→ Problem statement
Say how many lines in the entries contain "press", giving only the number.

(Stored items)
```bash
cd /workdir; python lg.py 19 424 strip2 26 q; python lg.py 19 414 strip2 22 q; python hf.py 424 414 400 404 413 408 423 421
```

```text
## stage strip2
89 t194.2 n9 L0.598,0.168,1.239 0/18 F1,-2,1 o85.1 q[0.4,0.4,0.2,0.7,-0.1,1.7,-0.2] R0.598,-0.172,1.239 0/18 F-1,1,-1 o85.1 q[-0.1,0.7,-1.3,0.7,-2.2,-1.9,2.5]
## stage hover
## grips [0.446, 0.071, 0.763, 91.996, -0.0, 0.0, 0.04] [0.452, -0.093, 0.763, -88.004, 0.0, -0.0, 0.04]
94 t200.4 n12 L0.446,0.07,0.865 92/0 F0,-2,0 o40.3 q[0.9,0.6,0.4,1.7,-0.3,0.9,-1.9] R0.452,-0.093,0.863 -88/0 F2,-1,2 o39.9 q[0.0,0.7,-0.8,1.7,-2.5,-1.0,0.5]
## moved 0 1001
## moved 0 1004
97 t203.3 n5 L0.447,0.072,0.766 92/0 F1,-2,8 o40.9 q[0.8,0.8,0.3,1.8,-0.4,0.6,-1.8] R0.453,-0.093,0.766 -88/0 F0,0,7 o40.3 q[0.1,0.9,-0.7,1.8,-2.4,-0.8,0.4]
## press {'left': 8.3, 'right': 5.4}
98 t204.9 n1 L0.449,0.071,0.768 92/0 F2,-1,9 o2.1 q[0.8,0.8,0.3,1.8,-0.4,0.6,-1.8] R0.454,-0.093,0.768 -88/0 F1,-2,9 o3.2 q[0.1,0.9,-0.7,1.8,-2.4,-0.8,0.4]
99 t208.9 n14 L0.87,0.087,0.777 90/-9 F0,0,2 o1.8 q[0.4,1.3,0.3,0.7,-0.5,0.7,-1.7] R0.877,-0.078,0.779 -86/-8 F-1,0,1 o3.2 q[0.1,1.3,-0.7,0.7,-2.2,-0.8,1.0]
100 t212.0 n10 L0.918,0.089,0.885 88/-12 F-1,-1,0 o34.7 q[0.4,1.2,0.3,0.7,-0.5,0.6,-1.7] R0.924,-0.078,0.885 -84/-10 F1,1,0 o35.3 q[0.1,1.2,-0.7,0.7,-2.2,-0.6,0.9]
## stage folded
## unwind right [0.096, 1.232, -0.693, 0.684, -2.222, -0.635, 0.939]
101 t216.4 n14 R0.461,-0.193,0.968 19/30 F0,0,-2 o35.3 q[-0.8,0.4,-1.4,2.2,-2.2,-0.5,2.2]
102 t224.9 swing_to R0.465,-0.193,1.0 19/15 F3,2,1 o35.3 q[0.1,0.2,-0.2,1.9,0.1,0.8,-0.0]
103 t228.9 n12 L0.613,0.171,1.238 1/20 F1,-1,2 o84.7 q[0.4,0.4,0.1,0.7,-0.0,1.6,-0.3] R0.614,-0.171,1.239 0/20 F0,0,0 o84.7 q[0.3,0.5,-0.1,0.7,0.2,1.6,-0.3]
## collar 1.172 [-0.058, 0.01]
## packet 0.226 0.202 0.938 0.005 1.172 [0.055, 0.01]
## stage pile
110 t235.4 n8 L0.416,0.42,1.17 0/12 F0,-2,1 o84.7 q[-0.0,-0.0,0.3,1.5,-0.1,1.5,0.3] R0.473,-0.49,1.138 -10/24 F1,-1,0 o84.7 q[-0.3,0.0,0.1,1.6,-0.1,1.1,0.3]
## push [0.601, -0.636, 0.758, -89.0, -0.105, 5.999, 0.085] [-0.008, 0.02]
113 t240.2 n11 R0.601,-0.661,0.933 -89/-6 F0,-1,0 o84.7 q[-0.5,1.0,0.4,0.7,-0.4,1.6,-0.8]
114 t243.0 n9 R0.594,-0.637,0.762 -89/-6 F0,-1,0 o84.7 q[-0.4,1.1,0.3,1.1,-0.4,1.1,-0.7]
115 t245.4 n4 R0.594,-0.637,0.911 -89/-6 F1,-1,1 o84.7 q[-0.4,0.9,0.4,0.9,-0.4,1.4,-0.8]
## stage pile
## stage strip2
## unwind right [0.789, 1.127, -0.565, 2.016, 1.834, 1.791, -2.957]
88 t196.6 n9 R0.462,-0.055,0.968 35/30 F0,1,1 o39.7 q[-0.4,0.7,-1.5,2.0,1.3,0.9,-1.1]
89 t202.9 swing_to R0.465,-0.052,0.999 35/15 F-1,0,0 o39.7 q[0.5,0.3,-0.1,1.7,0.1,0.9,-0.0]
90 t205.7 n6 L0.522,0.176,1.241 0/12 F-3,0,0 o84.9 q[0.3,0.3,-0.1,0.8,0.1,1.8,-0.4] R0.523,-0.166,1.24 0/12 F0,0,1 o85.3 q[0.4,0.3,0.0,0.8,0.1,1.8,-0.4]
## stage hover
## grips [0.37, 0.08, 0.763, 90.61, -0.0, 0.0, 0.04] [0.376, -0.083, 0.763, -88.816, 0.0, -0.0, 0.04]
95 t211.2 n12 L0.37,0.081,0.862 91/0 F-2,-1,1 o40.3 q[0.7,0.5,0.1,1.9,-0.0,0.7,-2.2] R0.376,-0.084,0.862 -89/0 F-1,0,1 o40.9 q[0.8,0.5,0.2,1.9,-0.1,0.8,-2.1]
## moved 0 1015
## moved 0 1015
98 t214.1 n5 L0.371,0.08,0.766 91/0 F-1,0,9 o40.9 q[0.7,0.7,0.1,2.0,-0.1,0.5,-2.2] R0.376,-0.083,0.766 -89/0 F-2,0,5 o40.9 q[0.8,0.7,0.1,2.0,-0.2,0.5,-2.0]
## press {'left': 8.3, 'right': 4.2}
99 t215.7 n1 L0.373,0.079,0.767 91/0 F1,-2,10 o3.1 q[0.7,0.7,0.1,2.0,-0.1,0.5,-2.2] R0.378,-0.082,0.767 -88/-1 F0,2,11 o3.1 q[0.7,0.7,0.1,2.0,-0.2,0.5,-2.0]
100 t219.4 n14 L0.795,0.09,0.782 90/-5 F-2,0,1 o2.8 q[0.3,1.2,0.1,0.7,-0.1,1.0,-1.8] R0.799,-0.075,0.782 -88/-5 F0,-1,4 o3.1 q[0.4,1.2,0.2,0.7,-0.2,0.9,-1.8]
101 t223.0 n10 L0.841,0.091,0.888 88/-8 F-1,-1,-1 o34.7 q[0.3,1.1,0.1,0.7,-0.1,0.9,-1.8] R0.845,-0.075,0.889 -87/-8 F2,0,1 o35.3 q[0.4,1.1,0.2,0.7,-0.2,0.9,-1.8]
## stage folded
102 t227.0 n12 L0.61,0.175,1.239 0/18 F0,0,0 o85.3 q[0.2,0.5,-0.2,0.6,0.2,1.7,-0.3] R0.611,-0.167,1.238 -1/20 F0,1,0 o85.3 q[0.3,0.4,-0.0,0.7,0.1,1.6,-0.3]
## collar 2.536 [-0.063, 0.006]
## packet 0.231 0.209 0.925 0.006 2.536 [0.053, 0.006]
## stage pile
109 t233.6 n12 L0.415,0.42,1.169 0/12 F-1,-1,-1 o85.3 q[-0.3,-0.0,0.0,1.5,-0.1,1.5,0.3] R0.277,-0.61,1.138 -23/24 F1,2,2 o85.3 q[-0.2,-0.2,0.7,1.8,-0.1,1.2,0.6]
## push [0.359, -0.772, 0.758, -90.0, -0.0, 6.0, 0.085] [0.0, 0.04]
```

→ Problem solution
2